They stared at a red light, and waited, then crossed the street.

“I don’t like happy people,” Andrew said. “They’re already happy; they don’t need to be liked.”

“Wow, so selfless,” Mark said. “You’re a saint. I commend your selflessness. Amazing.”

“Sometimes you get sarcastic like that,” Andrew said. “It’s good. How can you be that sarcastic and still sincerely enjoy Batman?”

“Because I’m not a snob.”

“Oh.”

There was a dark alleyway and Andrew saw an alien, behind which was a moose.

A bear pushed Mark and Andrew into the dark alleyway.

“Watch,” the bear said.

The bear disappeared and appeared three feet to the left.

“What did I just do?” the bear said.

“Teleport,” Mark said.

The bear disappeared and appeared one foot above the ground and dropped to the ground and bent at the knees a little.

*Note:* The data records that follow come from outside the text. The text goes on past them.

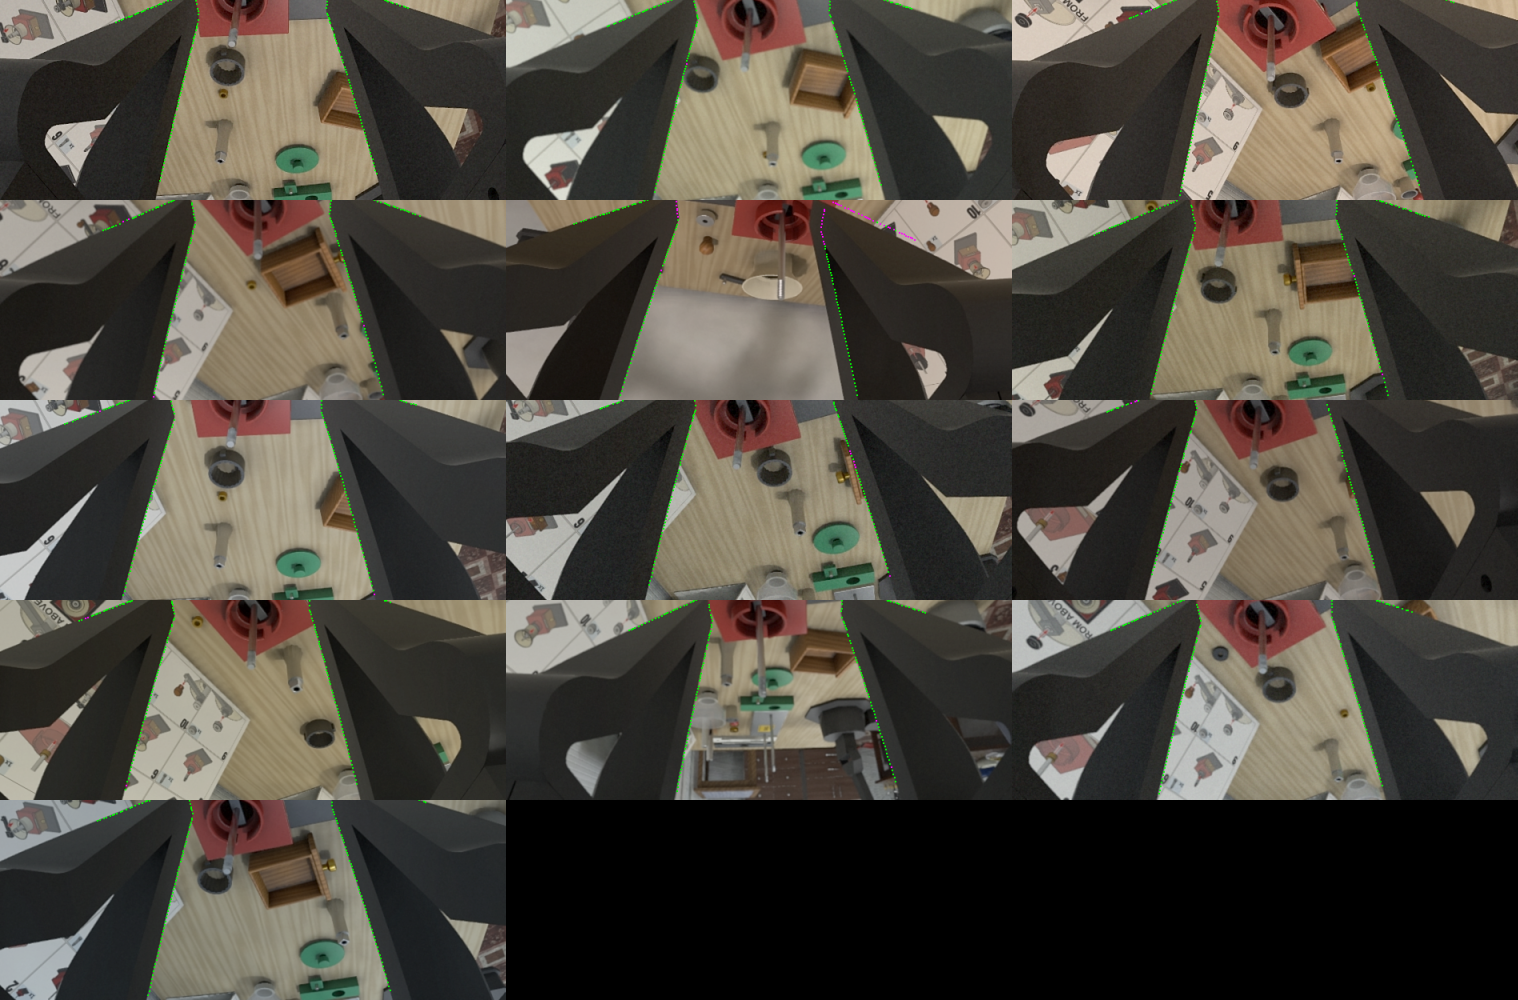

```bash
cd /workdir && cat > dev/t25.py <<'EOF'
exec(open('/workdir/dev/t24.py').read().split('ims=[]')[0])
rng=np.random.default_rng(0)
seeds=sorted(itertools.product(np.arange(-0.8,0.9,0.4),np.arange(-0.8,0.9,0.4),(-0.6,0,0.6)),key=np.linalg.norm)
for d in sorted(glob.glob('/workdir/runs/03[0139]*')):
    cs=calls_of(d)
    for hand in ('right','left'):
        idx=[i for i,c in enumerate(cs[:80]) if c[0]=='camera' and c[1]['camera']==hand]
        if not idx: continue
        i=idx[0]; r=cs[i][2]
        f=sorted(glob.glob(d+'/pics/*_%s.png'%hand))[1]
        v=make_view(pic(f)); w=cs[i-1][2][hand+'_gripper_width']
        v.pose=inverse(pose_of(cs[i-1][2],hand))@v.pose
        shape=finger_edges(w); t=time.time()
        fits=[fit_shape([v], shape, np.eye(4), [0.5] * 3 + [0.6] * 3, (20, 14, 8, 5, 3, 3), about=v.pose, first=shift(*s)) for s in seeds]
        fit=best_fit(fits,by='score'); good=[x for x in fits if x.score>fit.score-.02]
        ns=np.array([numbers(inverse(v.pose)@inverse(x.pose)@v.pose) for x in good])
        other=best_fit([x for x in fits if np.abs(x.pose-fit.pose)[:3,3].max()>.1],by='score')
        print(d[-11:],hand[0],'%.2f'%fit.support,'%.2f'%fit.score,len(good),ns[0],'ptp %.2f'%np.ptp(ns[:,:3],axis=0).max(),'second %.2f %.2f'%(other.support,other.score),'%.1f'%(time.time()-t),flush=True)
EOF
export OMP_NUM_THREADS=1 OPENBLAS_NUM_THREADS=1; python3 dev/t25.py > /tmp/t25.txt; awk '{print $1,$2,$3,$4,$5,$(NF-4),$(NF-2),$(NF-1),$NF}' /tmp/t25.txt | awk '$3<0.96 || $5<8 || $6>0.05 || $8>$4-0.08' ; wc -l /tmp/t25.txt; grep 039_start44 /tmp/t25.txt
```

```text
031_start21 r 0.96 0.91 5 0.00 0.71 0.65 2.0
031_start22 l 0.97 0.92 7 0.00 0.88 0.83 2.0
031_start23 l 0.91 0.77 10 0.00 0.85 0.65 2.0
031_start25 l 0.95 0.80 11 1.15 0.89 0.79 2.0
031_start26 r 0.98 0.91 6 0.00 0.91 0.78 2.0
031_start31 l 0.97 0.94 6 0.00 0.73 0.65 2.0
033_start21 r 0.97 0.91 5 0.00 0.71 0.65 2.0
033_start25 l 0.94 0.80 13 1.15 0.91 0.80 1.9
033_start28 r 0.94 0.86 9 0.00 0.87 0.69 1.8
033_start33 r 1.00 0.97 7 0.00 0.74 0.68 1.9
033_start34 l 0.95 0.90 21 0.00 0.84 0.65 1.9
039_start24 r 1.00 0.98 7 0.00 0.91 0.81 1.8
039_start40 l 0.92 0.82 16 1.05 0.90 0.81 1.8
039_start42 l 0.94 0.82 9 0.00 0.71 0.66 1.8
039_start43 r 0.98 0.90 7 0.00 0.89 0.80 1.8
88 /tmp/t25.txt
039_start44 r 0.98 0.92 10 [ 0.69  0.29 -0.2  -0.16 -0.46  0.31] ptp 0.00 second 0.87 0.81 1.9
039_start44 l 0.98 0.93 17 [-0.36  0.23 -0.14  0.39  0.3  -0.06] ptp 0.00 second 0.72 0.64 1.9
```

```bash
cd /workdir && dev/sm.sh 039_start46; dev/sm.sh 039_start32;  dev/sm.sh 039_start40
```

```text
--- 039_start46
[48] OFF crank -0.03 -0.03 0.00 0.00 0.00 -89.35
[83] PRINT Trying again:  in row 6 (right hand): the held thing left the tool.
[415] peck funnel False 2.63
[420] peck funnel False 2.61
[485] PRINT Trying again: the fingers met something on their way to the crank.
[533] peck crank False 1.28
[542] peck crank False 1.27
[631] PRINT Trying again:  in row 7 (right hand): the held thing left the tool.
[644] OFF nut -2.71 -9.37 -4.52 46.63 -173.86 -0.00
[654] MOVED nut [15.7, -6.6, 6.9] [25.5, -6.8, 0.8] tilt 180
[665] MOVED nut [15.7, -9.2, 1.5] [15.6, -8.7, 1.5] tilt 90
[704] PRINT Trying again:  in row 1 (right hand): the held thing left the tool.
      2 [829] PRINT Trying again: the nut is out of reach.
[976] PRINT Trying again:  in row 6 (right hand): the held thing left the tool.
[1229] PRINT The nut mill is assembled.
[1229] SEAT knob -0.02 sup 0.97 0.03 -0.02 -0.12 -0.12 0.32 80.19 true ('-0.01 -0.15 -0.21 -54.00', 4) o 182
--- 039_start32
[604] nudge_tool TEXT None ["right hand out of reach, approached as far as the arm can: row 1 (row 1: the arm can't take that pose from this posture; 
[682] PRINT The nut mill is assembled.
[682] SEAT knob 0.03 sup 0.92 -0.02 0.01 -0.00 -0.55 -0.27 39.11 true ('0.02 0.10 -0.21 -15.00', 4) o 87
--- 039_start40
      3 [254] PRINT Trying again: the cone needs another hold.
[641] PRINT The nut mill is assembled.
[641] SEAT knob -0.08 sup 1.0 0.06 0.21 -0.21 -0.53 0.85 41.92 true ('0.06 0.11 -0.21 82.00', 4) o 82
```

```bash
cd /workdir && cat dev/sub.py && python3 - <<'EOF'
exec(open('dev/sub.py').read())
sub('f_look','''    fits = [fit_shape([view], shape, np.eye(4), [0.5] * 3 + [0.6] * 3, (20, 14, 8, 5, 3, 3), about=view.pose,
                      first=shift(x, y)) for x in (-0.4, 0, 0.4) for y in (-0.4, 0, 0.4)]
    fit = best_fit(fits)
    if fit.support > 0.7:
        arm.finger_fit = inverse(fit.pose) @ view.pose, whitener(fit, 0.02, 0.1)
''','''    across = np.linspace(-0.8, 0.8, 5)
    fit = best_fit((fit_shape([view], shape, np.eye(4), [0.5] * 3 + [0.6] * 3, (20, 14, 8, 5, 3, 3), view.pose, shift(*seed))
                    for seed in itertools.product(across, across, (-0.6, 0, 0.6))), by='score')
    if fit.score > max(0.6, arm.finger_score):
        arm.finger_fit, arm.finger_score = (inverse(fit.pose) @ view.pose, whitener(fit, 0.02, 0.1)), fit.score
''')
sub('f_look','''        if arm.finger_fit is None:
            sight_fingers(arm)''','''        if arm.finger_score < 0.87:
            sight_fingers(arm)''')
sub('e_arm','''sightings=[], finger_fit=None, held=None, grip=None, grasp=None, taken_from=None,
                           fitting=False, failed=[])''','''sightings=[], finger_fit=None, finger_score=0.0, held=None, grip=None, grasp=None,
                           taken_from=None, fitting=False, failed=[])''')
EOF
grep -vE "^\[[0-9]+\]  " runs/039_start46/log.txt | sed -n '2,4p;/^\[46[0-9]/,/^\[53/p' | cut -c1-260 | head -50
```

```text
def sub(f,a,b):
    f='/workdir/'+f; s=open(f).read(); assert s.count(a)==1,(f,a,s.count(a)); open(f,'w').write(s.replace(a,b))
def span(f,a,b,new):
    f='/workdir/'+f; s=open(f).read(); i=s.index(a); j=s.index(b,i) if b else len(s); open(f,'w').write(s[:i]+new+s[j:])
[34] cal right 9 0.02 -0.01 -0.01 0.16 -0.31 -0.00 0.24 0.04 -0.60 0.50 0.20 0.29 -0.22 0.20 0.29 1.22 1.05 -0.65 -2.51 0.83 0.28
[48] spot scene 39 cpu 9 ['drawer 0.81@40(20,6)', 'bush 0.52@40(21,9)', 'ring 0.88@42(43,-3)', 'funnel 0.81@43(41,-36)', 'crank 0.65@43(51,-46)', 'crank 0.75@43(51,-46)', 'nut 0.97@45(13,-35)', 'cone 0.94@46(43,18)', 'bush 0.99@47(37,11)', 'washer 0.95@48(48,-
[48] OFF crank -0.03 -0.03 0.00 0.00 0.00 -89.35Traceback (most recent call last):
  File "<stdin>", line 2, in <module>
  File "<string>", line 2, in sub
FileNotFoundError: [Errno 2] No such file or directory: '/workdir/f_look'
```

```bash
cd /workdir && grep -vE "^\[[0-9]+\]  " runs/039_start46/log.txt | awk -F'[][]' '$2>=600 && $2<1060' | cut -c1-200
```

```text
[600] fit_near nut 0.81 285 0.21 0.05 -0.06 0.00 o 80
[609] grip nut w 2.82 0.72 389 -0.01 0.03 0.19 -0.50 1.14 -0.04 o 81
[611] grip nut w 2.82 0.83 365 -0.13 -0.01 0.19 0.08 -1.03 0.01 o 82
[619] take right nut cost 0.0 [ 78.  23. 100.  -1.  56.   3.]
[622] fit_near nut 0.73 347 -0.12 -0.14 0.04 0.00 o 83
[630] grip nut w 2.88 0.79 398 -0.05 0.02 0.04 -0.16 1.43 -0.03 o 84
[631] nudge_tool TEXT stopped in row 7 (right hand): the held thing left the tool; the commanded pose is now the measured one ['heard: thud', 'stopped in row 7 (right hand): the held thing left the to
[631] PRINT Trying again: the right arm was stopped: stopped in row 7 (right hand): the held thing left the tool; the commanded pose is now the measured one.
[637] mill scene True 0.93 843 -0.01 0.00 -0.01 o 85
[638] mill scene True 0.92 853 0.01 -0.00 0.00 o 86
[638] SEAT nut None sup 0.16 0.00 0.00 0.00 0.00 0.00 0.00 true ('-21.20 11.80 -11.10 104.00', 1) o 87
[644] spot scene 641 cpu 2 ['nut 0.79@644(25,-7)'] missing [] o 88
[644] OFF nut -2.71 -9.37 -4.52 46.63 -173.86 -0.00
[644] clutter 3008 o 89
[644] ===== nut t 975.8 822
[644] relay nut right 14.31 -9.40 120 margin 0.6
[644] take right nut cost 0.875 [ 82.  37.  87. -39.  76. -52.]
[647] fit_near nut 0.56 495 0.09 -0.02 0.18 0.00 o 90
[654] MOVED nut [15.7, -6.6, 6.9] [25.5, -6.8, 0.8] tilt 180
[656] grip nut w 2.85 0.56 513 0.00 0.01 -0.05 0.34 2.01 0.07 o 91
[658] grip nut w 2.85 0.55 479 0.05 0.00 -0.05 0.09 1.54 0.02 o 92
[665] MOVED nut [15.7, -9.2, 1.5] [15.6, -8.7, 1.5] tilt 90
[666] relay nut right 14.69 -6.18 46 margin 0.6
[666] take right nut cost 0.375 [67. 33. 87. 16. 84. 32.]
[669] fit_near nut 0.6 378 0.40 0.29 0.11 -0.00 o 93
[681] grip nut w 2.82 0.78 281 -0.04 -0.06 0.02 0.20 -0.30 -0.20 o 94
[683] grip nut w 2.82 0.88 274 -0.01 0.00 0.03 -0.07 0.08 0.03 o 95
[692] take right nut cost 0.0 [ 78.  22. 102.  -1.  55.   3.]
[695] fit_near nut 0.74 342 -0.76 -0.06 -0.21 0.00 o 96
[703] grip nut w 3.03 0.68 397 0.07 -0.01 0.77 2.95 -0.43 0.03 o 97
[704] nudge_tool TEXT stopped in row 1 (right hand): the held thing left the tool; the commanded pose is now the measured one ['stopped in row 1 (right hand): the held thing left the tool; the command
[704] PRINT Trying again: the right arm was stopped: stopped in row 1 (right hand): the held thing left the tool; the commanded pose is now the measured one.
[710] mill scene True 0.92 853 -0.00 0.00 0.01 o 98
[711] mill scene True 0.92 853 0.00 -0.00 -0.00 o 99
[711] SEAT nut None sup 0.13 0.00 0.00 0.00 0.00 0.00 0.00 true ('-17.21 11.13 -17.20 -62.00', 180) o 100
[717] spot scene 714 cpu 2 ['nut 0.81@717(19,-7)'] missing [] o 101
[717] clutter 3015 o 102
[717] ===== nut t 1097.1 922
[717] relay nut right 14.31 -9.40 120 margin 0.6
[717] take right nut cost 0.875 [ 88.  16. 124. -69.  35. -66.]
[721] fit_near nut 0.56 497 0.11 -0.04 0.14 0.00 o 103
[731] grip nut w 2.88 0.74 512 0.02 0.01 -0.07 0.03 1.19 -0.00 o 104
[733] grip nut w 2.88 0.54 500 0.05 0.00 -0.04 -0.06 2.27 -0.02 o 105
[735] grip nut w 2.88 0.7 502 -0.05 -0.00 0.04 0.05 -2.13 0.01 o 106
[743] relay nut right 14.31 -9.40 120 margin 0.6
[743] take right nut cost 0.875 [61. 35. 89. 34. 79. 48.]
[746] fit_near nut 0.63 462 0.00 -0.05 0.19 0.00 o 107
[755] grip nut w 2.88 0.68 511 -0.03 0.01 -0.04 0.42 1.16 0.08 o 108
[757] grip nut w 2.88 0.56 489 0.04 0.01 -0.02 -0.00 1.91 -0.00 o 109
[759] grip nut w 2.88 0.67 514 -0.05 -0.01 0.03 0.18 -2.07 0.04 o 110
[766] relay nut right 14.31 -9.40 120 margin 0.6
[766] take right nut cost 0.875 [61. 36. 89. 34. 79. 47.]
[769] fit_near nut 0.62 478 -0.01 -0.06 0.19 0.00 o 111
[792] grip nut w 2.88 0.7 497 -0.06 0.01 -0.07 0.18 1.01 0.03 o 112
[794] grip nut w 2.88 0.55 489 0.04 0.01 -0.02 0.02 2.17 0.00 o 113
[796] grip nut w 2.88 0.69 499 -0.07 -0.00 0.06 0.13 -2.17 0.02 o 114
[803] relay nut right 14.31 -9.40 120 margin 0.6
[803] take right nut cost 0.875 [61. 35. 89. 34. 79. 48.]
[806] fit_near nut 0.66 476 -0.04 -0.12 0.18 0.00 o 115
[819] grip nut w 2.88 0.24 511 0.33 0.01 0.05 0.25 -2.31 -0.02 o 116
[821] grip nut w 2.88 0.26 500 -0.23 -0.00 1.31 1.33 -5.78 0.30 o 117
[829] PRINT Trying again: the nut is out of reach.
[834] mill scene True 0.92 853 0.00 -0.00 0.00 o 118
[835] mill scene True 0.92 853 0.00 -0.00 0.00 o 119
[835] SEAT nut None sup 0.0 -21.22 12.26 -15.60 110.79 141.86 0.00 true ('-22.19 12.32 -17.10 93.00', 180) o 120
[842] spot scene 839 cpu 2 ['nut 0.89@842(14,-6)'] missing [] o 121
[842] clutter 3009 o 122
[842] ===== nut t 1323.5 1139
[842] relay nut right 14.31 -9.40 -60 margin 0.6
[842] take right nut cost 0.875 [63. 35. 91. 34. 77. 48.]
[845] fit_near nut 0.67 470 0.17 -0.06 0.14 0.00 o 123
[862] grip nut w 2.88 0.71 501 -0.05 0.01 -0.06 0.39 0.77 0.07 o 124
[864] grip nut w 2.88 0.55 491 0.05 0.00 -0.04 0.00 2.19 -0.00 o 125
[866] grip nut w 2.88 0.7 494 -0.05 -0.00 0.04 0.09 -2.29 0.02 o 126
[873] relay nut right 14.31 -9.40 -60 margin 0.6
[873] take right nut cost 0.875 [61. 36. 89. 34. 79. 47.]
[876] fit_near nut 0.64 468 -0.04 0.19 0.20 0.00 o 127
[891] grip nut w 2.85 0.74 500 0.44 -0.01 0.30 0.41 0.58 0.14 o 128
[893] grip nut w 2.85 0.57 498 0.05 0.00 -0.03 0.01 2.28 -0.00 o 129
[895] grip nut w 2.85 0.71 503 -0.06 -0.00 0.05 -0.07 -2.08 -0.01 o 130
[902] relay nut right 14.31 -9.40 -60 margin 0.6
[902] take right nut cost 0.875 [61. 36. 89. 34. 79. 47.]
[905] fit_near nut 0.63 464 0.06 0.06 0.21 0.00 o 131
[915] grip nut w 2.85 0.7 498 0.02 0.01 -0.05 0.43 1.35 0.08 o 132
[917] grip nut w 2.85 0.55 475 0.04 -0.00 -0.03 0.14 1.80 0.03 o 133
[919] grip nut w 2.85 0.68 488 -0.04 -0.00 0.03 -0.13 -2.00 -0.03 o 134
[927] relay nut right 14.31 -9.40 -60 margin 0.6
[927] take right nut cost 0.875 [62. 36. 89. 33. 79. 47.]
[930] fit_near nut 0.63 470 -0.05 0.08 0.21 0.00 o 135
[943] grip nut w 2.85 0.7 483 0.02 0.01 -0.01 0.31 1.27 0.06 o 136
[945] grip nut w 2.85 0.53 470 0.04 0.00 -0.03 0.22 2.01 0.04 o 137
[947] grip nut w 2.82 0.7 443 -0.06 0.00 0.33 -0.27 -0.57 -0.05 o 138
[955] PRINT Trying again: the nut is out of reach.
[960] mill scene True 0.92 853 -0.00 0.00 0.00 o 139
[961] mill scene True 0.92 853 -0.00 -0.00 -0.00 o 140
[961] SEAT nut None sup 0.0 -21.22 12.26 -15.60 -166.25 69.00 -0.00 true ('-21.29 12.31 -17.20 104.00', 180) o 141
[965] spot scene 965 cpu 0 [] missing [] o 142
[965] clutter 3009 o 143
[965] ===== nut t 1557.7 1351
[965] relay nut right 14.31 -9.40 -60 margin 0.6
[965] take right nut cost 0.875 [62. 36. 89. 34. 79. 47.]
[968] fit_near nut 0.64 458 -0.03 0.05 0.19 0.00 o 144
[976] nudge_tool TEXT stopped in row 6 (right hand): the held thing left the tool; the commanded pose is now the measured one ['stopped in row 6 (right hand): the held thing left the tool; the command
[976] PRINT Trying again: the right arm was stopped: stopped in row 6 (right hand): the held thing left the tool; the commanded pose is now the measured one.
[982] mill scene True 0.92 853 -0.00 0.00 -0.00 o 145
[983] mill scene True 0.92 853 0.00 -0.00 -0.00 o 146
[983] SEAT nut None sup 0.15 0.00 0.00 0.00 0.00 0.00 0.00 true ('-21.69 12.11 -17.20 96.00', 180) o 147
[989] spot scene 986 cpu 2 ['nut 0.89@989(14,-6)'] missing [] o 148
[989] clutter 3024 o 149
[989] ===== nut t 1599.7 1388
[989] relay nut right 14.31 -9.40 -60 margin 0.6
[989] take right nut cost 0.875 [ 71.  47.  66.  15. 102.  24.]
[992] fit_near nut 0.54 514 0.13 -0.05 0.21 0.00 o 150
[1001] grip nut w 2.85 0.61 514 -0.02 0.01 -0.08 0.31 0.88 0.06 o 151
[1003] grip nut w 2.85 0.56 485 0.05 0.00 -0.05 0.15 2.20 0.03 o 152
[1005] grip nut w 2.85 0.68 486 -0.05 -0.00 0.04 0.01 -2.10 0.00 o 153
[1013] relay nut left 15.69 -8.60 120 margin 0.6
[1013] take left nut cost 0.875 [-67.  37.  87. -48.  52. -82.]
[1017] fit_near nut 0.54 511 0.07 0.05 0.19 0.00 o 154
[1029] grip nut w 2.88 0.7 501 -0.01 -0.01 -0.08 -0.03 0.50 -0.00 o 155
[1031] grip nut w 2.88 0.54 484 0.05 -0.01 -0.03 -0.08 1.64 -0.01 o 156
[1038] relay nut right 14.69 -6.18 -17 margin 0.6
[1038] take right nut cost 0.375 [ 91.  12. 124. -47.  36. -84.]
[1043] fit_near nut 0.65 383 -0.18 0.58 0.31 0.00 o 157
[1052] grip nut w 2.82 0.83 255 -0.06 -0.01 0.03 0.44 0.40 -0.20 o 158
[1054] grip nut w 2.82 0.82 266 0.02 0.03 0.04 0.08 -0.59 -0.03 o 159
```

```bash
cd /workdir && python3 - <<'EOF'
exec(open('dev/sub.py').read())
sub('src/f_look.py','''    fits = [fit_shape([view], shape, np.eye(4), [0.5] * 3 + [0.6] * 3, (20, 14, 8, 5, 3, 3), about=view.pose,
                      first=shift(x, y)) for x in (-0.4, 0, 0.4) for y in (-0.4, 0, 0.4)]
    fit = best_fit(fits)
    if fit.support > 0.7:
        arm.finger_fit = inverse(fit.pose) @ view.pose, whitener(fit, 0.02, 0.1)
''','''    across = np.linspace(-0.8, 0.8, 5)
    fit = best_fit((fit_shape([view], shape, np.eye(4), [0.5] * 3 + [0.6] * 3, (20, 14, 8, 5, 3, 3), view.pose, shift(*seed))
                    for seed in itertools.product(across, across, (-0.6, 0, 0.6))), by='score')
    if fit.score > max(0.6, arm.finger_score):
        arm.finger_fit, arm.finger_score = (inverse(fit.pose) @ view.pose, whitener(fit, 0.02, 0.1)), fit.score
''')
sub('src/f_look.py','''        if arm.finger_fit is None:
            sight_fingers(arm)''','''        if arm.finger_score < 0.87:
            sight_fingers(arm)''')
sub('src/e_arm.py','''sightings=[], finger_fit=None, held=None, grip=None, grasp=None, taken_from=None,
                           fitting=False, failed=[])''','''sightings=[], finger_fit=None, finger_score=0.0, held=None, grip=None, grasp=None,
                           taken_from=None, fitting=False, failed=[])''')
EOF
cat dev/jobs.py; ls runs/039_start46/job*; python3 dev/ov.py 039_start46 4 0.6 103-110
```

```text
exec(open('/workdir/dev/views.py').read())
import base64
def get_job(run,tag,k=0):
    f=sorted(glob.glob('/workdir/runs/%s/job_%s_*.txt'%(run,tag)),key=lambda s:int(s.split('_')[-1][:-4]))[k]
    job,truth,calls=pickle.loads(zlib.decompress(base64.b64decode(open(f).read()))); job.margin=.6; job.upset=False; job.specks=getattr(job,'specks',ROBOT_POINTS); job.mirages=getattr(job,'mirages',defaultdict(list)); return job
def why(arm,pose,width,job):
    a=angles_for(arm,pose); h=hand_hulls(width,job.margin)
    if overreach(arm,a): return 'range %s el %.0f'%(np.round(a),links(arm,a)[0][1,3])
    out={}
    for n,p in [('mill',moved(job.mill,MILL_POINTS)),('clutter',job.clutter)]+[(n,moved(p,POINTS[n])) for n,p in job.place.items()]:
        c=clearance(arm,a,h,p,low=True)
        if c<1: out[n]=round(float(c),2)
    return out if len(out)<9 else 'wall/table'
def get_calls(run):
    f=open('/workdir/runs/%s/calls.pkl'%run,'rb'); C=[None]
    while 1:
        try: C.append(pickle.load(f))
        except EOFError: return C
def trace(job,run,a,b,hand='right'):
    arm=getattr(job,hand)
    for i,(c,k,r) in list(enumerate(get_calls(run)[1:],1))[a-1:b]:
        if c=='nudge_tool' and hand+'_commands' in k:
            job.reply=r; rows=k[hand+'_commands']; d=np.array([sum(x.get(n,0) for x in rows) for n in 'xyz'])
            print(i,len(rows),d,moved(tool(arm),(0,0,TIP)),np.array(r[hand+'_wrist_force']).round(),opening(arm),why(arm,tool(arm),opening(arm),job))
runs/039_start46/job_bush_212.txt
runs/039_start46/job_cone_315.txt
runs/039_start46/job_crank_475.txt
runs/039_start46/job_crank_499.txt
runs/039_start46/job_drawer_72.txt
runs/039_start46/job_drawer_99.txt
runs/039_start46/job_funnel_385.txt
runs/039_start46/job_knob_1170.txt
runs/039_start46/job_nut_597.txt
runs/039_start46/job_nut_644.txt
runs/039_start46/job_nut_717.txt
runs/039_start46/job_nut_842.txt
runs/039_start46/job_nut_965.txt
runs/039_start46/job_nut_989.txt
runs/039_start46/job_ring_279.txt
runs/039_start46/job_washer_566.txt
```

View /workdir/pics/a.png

The bear disappeared and appeared laying on its back.

The bear disappeared and appeared standing five feet away.

“I’m bored,” the bear said. “I’m teleporting.”

The bear walked to Mark.

The bear shoved Mark’s shoulder a little.

“I’m bored,” the bear said.

Mark took out a twenty-dollar-bill and held it at the bear.

The bear stared at Andrew.

“I’m bored too,” Andrew said.

The bear disappeared.

Something bumped into Andrew from behind.

Andrew turned around.

The alien.

Andrew ran away.

He walked in a deli and bought carrot juice.

Mark walked up to Andrew.

“Hey,” Mark said, and looked at Andrew’s face, then quickly to the side of Andrew’s face; lately he always looked to the side a little. “Are you hungry?”

“Do you want to eat?” Andrew said.

“I don’t know. I could eat.”

“Let’s eat, I guess.”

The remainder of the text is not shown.